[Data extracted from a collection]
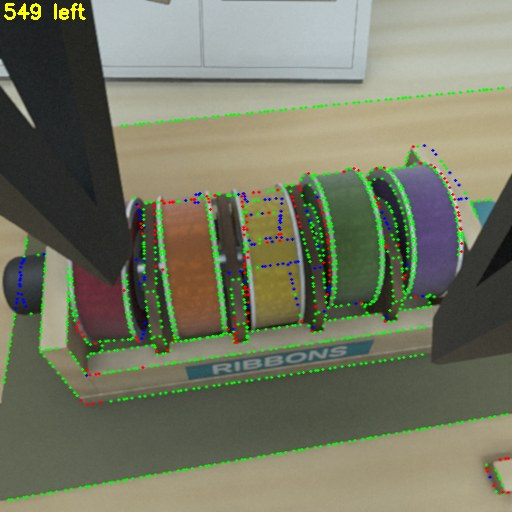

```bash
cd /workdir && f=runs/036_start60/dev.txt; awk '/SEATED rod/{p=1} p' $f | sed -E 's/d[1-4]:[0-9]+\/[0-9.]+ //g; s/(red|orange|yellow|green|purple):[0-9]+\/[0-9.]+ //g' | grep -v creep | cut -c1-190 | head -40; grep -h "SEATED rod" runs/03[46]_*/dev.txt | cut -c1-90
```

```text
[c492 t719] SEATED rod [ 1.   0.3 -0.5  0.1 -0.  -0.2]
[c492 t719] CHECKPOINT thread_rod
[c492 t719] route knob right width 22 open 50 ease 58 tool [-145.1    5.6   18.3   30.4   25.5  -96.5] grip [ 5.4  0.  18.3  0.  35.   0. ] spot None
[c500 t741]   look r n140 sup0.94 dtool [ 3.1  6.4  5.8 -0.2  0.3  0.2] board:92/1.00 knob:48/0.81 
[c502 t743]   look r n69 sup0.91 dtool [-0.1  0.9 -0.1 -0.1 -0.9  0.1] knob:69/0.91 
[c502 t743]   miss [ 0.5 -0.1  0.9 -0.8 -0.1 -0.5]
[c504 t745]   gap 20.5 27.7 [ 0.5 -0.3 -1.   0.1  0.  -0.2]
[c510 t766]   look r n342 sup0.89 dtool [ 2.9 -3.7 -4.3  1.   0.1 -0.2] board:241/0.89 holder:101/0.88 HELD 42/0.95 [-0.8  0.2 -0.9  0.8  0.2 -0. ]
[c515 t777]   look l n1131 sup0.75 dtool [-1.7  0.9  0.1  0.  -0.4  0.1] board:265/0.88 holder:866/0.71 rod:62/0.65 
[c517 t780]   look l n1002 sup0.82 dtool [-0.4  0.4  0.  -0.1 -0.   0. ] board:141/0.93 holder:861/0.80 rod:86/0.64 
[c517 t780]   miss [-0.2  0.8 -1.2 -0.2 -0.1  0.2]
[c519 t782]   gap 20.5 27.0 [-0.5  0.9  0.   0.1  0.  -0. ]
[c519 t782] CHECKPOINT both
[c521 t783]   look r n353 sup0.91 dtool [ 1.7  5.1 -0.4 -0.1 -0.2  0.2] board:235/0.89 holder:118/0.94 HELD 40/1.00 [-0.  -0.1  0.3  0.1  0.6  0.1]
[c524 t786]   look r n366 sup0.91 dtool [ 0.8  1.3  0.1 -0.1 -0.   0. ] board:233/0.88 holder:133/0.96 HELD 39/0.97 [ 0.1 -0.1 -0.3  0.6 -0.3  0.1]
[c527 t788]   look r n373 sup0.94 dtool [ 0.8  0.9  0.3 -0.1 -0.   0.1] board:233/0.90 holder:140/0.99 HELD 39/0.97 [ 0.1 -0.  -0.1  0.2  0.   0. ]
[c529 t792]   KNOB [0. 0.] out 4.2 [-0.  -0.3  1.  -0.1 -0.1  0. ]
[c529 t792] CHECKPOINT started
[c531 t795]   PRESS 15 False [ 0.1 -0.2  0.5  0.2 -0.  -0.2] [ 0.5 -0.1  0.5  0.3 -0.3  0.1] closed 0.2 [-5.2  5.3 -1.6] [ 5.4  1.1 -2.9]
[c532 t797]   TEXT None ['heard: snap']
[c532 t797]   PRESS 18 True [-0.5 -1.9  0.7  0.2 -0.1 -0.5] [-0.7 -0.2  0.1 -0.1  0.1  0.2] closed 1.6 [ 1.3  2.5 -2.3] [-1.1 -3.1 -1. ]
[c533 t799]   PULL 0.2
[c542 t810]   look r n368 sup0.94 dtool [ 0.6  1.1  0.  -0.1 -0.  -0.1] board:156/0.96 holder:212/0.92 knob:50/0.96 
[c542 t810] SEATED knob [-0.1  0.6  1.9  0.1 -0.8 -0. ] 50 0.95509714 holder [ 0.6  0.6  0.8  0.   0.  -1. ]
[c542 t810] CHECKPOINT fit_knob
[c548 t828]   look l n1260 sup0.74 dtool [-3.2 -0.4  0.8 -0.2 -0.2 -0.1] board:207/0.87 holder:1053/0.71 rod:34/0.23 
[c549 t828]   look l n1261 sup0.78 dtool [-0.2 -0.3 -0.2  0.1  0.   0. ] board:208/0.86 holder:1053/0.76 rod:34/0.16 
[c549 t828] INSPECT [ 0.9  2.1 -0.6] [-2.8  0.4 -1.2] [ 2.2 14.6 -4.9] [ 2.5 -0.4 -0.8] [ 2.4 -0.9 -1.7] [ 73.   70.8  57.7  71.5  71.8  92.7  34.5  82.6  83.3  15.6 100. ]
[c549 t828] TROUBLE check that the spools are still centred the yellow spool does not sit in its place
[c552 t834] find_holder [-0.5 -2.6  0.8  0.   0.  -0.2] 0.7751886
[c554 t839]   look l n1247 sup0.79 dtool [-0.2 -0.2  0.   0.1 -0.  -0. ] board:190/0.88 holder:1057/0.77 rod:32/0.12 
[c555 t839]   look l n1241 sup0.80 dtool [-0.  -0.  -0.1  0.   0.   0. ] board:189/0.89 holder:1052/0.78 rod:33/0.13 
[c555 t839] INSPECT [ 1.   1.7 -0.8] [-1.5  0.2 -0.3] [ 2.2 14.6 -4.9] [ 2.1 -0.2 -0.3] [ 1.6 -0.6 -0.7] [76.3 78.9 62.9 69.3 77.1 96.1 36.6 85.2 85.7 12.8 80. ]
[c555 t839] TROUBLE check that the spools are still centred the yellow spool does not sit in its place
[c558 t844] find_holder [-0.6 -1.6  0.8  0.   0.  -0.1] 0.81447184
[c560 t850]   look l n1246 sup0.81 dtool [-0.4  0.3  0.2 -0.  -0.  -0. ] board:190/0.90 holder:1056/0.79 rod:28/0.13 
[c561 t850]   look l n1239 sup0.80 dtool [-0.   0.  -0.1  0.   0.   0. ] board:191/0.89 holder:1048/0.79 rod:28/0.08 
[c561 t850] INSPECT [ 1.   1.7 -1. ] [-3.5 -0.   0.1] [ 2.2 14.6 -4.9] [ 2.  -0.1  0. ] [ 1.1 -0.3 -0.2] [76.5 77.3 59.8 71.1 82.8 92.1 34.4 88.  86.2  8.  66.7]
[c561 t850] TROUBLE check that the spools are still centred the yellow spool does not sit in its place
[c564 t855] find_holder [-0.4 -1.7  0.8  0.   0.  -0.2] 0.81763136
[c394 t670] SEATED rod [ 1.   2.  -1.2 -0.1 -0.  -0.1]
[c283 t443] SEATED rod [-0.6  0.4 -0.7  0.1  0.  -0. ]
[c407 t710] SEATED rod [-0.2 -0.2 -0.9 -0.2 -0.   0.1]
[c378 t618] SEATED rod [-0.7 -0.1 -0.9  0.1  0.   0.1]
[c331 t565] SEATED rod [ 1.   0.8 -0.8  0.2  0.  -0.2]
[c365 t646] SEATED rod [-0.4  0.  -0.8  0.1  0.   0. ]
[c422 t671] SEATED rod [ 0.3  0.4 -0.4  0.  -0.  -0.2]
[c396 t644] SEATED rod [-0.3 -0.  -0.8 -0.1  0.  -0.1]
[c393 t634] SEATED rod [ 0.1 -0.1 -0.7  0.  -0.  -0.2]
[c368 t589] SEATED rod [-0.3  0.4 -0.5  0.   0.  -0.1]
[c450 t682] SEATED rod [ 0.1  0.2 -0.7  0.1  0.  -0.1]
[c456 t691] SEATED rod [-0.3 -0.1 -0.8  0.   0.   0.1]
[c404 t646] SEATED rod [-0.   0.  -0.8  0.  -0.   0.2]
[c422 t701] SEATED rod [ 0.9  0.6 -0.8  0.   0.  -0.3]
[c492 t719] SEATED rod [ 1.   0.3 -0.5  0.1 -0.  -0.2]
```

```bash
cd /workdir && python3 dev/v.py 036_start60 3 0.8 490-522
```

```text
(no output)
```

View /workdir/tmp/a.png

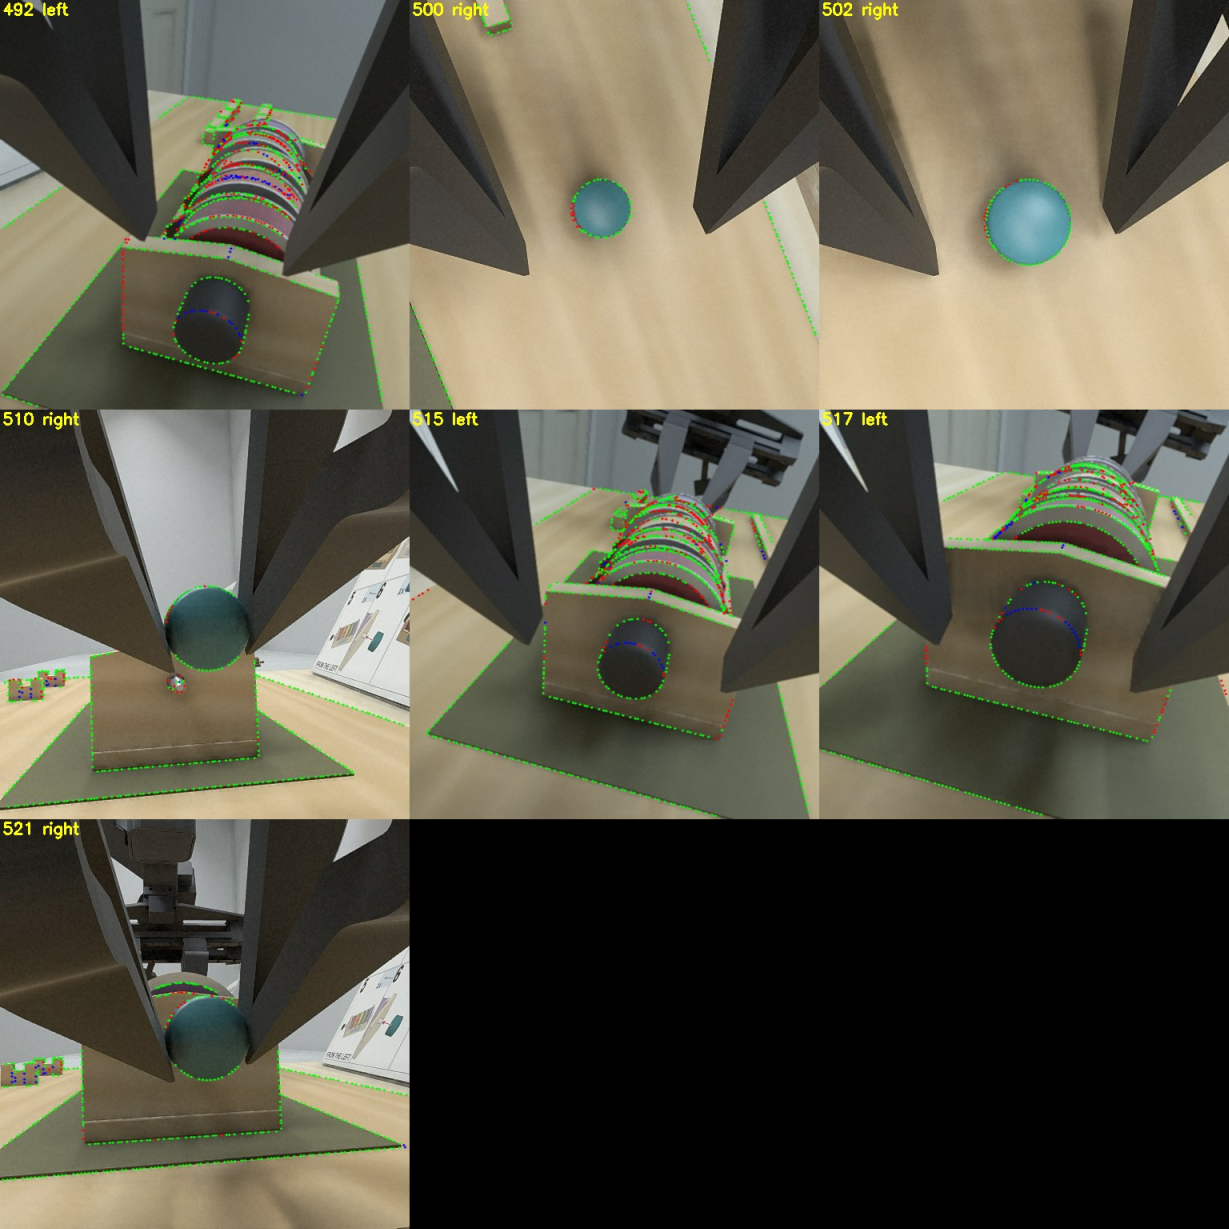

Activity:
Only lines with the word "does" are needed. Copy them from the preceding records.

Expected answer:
[c549 t828] TROUBLE check that the spools are still centred the yellow spool does not sit in its place
[c555 t839] TROUBLE check that the spools are still centred the yellow spool does not sit in its place
[c561 t850] TROUBLE check that the spools are still centred the yellow spool does not sit in its place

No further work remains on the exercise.